DA EXALTAÇÃO À MELANCOLIA
Jacob Fortes
Ainda ecoa pelo país afora, sobretudo nos meios urbanos, a
retumbante derrota da seleção canarinho para os alemães. A derrota — que
ocasionou sentimentos de tristeza, indignação e fez prantear a muitos — chegou
a ser adjetivada por alguns como assombrosa: colisão entre feitos do passado e
o fracasso do presente cuja avaria principal consistiu em murchar não apenas a
bola, mas o ufanismo nacional.
Aos que, movidos pela paixão do futebol, prantearam a derrota
do seleto time, ressalto que neste Brasil, recheado de brasis, há razões muito
maiores para estear, senão o pranto, a indignação profunda.

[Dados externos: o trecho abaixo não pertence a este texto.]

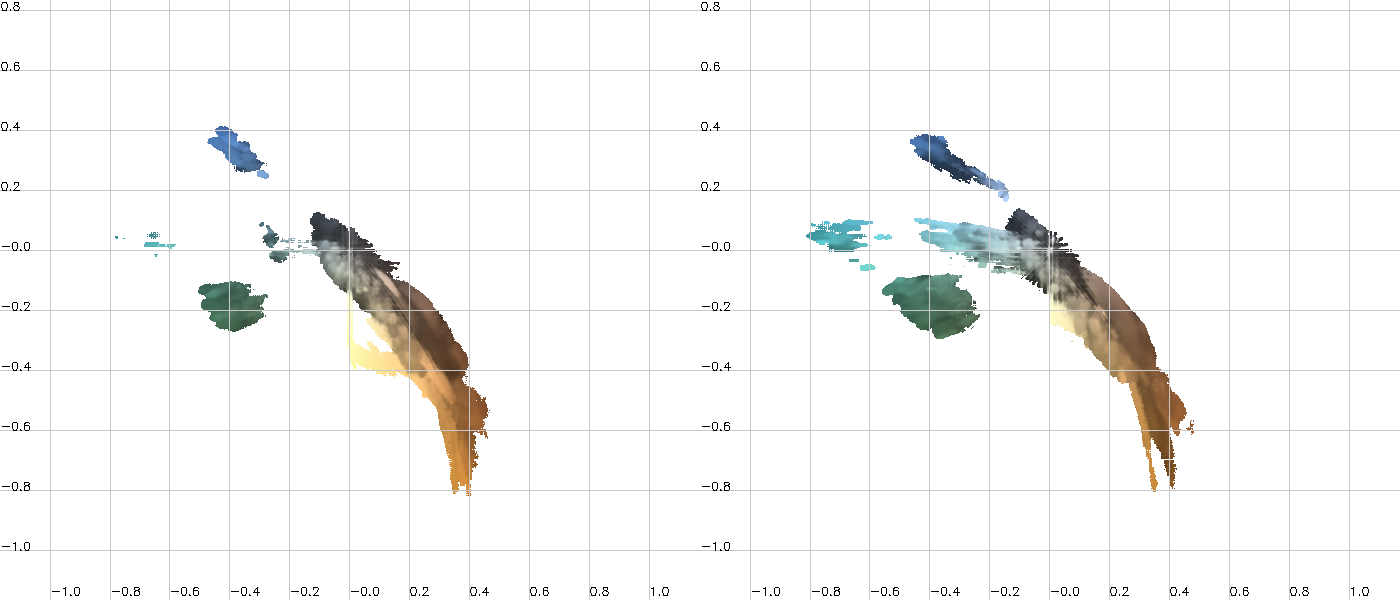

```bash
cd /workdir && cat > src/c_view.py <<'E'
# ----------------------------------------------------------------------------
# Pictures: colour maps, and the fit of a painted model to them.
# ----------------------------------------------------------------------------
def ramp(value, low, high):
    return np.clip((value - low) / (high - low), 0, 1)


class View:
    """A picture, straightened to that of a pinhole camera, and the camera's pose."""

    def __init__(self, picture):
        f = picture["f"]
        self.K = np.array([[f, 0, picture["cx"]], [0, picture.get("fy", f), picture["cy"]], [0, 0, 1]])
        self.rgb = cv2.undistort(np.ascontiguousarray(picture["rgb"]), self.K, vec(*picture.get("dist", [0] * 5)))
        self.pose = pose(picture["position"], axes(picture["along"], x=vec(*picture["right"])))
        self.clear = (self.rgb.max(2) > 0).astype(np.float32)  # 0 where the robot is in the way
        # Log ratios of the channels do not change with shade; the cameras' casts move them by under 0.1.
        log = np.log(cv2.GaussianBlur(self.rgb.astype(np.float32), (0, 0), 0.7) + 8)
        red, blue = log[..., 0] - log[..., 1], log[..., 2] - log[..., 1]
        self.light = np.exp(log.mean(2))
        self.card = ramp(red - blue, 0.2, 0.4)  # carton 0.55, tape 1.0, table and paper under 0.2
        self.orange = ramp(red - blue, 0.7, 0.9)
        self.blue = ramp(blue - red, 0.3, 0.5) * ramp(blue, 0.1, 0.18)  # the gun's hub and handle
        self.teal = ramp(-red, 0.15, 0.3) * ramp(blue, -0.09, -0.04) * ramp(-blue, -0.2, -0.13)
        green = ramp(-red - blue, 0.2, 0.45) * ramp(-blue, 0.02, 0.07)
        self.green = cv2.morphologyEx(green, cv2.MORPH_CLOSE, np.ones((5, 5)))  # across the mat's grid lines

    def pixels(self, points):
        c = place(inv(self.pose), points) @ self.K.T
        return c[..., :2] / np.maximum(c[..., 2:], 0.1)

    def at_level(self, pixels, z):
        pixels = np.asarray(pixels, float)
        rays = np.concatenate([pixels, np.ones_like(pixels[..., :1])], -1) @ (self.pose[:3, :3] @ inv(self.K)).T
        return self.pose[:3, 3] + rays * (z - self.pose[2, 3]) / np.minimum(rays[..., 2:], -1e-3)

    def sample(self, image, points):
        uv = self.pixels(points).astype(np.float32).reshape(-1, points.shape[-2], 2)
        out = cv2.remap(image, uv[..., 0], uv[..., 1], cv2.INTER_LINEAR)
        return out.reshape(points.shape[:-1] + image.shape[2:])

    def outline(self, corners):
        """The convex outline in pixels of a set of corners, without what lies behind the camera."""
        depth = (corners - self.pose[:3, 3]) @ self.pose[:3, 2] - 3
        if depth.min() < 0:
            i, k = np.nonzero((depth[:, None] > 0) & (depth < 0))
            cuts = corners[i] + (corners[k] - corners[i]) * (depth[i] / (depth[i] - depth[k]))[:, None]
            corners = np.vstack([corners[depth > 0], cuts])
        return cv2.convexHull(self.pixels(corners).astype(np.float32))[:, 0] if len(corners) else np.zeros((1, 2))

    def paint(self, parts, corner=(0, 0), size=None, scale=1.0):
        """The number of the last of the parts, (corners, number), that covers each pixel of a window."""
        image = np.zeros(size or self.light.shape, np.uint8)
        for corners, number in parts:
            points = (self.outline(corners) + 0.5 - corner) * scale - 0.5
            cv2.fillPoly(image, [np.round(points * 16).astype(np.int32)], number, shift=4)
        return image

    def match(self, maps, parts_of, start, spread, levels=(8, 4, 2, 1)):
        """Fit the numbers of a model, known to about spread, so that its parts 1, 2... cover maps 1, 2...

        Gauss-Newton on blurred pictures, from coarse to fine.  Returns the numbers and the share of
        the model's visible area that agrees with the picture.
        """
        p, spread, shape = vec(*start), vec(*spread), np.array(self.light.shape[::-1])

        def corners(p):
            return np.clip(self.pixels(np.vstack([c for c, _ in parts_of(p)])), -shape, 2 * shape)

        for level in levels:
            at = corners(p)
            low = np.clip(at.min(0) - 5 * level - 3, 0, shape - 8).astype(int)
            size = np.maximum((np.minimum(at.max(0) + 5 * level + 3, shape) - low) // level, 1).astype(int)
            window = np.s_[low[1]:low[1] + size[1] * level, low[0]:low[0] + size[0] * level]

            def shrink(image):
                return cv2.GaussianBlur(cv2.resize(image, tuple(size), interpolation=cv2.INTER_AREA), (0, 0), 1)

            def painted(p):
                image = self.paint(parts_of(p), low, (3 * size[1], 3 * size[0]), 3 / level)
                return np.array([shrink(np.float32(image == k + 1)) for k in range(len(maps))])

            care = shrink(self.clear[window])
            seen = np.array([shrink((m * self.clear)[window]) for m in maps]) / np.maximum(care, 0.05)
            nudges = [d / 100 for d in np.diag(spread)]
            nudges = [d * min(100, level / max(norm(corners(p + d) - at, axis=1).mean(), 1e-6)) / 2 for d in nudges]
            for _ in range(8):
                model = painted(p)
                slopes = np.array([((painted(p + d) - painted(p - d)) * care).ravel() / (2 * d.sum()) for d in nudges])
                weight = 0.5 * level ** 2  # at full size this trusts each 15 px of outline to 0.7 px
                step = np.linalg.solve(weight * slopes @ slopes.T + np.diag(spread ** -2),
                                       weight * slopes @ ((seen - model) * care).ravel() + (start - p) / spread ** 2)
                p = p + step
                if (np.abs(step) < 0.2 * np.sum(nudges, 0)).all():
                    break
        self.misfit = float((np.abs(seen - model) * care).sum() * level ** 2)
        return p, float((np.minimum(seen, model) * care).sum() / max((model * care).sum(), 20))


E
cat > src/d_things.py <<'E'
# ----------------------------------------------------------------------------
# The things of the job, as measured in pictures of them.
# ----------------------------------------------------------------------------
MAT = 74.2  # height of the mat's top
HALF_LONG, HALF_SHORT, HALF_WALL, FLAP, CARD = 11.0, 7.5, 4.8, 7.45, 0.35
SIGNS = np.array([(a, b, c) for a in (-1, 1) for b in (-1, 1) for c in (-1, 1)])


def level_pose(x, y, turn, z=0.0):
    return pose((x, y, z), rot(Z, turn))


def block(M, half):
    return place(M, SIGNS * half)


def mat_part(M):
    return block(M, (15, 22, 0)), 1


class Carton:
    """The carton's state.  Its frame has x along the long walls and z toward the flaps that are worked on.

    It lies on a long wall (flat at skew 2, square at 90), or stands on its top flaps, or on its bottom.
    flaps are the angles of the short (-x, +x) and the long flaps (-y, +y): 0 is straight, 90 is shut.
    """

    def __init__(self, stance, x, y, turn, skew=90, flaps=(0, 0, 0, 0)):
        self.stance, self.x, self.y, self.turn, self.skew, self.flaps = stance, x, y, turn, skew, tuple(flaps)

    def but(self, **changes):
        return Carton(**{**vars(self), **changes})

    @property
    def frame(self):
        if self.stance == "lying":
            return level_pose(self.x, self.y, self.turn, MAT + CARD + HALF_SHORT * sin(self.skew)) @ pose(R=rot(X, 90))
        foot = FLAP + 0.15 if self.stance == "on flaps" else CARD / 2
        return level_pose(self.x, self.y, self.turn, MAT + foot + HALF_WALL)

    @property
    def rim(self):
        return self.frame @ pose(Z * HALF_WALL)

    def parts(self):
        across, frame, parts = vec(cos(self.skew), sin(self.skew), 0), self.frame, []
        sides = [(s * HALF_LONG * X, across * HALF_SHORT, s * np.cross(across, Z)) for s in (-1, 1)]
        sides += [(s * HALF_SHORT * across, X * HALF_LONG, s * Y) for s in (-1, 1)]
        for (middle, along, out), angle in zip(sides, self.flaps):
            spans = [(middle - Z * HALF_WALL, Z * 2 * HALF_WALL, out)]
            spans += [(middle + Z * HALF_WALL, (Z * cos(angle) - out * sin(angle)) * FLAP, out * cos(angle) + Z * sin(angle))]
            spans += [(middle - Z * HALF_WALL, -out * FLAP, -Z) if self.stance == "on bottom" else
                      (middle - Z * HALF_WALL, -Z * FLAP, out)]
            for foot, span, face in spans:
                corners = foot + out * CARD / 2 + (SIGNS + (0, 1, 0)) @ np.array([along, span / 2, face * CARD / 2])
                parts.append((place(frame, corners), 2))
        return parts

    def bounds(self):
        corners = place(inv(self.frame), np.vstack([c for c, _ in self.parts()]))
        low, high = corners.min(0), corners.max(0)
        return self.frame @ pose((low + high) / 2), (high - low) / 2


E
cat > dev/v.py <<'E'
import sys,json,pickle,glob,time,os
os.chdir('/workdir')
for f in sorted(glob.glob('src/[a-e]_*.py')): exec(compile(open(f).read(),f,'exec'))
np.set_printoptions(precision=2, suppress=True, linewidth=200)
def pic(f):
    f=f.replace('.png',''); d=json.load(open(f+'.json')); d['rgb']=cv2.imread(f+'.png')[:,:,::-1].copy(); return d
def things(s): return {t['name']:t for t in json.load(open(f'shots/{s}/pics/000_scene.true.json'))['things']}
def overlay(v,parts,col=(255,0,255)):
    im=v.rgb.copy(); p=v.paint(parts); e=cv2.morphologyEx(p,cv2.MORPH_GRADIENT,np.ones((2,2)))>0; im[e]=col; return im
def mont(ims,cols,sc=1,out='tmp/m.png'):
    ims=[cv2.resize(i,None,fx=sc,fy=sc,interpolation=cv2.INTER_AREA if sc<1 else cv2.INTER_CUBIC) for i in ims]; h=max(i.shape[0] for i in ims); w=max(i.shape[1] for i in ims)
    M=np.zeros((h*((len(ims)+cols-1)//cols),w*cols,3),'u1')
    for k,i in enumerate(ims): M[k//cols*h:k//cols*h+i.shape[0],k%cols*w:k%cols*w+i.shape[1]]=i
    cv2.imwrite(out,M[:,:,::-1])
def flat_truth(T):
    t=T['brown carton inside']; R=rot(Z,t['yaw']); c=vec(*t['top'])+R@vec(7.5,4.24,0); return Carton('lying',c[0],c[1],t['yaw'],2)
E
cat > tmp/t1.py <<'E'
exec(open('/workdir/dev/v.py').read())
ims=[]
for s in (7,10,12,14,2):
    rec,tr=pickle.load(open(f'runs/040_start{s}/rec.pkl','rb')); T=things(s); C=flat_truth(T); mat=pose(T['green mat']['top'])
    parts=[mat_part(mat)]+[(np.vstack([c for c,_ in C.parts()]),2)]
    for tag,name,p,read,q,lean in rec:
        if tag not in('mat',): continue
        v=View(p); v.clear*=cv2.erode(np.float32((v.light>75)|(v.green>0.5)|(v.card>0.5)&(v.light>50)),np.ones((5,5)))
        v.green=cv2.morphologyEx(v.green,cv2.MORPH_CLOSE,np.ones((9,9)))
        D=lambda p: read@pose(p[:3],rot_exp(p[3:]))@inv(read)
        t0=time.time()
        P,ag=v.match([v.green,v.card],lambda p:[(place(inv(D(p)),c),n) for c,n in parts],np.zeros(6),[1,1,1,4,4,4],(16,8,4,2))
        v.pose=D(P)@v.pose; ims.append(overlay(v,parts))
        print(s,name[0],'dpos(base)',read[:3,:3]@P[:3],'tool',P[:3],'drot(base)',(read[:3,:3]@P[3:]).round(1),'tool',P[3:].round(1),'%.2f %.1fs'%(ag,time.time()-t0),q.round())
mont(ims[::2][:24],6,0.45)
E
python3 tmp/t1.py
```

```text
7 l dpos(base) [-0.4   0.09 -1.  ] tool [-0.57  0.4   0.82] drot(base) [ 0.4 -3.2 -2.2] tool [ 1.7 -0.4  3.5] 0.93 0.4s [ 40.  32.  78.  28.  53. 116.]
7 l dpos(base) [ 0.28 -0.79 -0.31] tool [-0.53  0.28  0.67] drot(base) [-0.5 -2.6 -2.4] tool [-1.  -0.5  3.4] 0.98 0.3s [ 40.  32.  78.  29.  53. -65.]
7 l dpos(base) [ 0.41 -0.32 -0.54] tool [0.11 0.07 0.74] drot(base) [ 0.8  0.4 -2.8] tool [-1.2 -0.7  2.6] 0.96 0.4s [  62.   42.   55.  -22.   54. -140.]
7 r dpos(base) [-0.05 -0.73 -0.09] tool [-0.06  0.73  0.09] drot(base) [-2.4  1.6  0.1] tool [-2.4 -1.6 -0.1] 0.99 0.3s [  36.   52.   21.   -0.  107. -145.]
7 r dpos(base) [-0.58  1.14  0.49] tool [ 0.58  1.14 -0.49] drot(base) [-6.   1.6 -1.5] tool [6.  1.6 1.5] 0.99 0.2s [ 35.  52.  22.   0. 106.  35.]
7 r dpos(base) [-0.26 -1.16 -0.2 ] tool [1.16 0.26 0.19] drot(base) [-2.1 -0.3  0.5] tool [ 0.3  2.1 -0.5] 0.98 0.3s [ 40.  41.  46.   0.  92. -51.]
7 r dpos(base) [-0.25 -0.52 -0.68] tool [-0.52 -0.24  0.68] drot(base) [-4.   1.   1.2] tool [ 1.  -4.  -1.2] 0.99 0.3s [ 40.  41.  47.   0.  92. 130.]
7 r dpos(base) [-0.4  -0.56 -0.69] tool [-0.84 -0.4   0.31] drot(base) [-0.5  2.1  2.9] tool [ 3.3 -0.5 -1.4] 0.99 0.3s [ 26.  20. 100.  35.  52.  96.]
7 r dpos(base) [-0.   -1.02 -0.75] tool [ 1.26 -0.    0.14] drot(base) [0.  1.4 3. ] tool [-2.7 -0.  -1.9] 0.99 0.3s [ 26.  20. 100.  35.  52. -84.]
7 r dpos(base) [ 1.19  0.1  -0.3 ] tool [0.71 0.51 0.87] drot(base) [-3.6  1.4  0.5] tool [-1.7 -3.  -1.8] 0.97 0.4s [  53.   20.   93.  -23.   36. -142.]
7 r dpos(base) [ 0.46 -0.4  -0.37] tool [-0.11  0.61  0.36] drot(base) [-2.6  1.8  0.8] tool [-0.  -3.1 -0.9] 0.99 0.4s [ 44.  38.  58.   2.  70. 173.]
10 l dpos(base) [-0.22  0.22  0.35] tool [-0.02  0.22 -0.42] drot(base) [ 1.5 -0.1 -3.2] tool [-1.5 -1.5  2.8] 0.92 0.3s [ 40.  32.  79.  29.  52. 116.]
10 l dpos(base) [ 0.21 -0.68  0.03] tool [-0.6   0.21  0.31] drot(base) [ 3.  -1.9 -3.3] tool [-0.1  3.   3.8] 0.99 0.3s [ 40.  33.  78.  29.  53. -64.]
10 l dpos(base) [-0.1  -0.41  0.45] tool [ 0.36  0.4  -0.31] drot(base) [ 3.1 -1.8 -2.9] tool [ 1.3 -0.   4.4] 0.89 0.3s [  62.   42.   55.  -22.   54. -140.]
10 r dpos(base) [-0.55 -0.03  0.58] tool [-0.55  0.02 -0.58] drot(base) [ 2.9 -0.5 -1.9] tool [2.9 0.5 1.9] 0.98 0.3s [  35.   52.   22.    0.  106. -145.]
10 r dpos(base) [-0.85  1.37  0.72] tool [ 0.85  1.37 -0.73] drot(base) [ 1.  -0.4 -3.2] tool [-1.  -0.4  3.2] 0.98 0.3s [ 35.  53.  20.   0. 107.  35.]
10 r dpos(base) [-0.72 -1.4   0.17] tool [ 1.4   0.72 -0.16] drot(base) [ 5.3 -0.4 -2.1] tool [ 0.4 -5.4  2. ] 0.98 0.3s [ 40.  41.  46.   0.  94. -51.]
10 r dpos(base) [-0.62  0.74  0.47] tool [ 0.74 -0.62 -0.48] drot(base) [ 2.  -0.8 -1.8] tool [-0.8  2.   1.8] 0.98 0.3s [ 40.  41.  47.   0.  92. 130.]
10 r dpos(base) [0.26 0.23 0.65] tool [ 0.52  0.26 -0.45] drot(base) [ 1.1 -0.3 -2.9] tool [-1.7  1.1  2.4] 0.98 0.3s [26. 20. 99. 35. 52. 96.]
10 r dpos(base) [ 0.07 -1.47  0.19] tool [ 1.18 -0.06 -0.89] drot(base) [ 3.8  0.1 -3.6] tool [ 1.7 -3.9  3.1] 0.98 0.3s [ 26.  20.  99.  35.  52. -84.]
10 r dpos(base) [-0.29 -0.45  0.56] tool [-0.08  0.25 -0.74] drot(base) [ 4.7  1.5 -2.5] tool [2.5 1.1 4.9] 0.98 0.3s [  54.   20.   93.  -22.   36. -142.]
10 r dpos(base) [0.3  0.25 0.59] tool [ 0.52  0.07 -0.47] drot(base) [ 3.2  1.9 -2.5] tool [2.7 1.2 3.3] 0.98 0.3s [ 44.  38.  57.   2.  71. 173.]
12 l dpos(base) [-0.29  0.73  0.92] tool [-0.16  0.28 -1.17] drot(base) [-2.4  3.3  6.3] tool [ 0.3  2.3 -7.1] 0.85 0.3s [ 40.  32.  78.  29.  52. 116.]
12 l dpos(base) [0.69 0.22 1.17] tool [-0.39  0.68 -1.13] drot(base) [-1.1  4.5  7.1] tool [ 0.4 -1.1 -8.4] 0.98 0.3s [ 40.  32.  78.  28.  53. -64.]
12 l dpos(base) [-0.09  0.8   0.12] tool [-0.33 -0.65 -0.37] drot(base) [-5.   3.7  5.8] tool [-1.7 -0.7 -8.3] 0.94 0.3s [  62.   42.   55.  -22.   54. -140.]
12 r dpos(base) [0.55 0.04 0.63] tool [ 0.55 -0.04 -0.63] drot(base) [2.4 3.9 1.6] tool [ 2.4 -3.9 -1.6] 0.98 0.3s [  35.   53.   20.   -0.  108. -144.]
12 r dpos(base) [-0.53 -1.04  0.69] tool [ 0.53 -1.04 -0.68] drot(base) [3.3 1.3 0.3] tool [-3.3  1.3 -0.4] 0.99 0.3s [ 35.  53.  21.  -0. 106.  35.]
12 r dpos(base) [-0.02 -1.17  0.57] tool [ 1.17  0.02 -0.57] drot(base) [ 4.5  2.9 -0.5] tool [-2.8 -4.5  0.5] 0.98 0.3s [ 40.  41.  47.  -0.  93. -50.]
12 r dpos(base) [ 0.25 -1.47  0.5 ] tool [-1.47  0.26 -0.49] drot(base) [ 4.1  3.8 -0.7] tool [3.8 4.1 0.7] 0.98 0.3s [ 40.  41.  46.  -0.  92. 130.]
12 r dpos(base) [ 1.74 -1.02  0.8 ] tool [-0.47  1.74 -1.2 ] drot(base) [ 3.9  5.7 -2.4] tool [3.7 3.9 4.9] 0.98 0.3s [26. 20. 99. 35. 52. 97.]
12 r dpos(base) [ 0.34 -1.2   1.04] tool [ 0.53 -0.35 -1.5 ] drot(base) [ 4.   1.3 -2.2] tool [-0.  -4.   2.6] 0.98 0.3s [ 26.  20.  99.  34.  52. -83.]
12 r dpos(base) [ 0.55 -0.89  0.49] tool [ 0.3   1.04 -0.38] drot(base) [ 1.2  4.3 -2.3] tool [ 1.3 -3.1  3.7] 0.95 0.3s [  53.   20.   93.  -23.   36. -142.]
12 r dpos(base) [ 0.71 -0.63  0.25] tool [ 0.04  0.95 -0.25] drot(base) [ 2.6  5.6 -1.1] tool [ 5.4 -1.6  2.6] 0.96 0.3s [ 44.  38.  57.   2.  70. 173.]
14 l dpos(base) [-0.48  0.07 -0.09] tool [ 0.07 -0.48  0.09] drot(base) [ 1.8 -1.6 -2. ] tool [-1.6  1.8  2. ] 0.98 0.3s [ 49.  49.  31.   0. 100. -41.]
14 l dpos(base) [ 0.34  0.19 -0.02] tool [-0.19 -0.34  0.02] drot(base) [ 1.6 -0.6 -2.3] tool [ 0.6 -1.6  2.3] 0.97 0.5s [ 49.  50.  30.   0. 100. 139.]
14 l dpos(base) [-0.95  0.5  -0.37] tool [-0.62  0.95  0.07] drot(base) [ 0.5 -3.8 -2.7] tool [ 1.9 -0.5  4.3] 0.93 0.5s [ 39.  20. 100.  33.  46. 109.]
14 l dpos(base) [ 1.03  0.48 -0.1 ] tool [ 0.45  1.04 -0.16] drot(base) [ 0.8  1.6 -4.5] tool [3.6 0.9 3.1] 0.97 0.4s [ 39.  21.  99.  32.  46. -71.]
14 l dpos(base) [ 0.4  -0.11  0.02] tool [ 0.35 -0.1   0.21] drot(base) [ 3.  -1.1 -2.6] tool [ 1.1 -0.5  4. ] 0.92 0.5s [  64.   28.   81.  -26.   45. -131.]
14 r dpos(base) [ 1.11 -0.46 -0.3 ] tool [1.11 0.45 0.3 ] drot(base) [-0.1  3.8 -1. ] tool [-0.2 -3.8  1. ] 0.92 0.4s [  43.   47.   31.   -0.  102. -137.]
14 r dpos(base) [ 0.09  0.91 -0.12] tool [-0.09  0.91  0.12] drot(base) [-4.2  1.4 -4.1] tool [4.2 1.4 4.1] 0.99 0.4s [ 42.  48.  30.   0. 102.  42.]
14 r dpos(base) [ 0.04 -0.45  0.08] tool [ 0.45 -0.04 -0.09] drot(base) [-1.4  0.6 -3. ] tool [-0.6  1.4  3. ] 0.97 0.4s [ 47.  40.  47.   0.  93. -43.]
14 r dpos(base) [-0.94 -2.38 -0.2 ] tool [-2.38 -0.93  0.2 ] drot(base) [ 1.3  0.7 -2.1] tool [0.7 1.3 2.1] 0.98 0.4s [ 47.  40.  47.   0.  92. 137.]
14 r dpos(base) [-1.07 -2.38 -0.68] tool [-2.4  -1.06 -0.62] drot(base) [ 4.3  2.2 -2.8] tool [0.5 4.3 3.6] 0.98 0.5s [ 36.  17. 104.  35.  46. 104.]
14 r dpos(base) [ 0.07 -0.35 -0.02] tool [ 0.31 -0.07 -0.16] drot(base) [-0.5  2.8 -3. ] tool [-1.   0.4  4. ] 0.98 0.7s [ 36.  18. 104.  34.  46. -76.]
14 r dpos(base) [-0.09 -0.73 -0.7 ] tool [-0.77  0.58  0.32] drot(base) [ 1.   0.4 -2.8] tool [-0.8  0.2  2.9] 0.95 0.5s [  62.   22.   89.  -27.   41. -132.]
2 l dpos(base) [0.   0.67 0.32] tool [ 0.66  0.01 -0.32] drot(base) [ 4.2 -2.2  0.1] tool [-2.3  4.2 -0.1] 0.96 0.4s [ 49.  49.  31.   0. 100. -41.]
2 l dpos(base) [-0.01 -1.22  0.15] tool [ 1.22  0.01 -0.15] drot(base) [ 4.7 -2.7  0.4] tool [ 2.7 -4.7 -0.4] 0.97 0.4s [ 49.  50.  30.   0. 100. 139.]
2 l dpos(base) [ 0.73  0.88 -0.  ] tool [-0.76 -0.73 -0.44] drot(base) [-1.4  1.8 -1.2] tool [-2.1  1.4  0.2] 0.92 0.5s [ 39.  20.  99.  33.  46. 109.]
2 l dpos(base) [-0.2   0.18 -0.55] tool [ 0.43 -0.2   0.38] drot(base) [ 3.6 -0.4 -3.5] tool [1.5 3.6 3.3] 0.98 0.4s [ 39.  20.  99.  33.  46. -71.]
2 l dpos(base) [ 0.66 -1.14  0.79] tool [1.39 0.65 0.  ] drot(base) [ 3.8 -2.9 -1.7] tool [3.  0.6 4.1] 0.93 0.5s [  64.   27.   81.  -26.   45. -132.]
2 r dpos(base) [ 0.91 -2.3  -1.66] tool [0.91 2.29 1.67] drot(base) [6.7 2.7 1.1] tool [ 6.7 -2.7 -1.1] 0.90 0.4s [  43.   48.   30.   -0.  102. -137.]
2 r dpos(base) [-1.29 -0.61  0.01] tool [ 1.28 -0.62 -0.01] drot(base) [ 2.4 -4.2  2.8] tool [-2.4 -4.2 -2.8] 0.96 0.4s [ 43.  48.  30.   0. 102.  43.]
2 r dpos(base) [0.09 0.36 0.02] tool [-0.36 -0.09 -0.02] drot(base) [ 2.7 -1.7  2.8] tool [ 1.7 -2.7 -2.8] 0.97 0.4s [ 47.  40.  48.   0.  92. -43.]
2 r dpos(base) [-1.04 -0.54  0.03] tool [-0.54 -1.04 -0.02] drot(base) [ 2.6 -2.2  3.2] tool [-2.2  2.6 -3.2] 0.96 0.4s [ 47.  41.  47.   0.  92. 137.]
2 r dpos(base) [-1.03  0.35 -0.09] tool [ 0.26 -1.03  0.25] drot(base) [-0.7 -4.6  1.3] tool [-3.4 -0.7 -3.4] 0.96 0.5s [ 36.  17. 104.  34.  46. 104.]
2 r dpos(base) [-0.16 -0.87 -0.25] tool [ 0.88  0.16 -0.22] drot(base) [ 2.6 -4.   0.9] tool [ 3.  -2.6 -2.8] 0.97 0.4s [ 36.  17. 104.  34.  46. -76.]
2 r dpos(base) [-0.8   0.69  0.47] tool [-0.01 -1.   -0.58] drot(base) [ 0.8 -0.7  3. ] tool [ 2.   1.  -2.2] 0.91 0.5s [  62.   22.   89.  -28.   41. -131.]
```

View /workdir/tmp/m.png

Evidentemente
refiro-me à indignação daqueles que não pensam apenas em si, que não pensam
apenas neste ou naquele esporte, mas no país como um todo. Essas razões não precisam
ser elencadas de modo cabal. Basta olhar o diário da TV: violência urbana
demarcada pela pena de morte decretada pelos celerados; a deplorável situação
dos hospitais públicos; o transporte, nas grandes metrópoles, onde os
trabalhadores são submetidos ao calvário de viajar, por longas horas, em trens
e ônibus sucateados, comprimidos aos moldes de vagões boiadeiros.
No “país do futebol”, o orgulho maior de ser brasileiro não
está, exatamente, em vencer um campeonato mundial, mas na felicidade geral alicerçada
em alto índice de desenvolvimento do país. Somente a educação pode assegurar,
de modo peremptório, esse desenvolvimento. A educação sempre vence; o futebol
nem sempre. A inclusão social se faz primordialmente por meio da educação, não
unicamente por meio da bola: caminho sinuoso e estreito. O tijolo que alicerça
a prosperidade de uma grande nação não se chama bola, mas livro. “Um país se
faz com homens e livros”. A bola não pode ter primazia sobre os livros. Os
livros darão aos brasileiros todas as oportunidades, inclusive de poderem
comprar ingressos e não apenas permanecerem do lado de fora dos estádios
olhando os turistas estrangeiros adentrarem, frajolas, entoando cantos
efusivos, alguns flertando com Vinicius: ”Olha que coisa mais linda mais cheia
de graça... que vem e que passa num doce balanço a caminho do mar”.
Agora que o antitérmico germânico fez baixar o estado febril
da exaltação futebolística brasileira, deixemos que a atonia da derrota se
transforme em assomo de esperança por uma prosperidade nacional demarcada não
pela bola, esta pode bambolear, murchar, mas esteada nas colunas inexoráveis da
educação. Quanto mais conhecíveis e atraentes forem os caminhos das escolas
tanto mais incognoscíveis serão os caminhos dos presídios. Preferível ser
derrotado no futebol a ter que ser campeão de violência urbana e de falta de
saúde pública para todos. Que as forças do povo se aglutinem não apenas em prol
do futebol, mas, principalmente, para que a educação brasileira prospere em
messe, se fortaleça cada vez mais. Quando a obrigação com a educação atingir o
patamar de devoção em que chegou o futebol, ninguém mais irá maldizer a
escuridão. Nessa ocasião até o insigne compositor Waldeck, o “Gordurinha” irá
refestelar-se e repetir para os seus colegas lá do assento sobreceleste o que
lhe sucedera na terra: “eu perdi a mocidade com os pés sujo de lama, eu fiquei
analfabeto, mas meu fio criou fama”.
O excesso de luz que sobeja no futebol, míngua na educação:
que redime muito mais e enseja prêmios nobeis. Pena que o país, que se
notabilizou pelo futebol e carnaval, ainda não tenha sido laureado com tamanha
comenda. O futebol por vezes faz parecer que a bola é a “Estatua da Liberdade”
brasileira, mas a verdadeira liberdade, em forma de caneta, somente as escolas
podem modelar mediante o uso de matéria prima intangível.
Que os acessos de delírio e sonhos febris que acometem o
futebol possam infectar a educação, pois assim a nacionalidade brasileira
poderá engalanar-se com a taça de maior distinção honorífica, o NOBEL.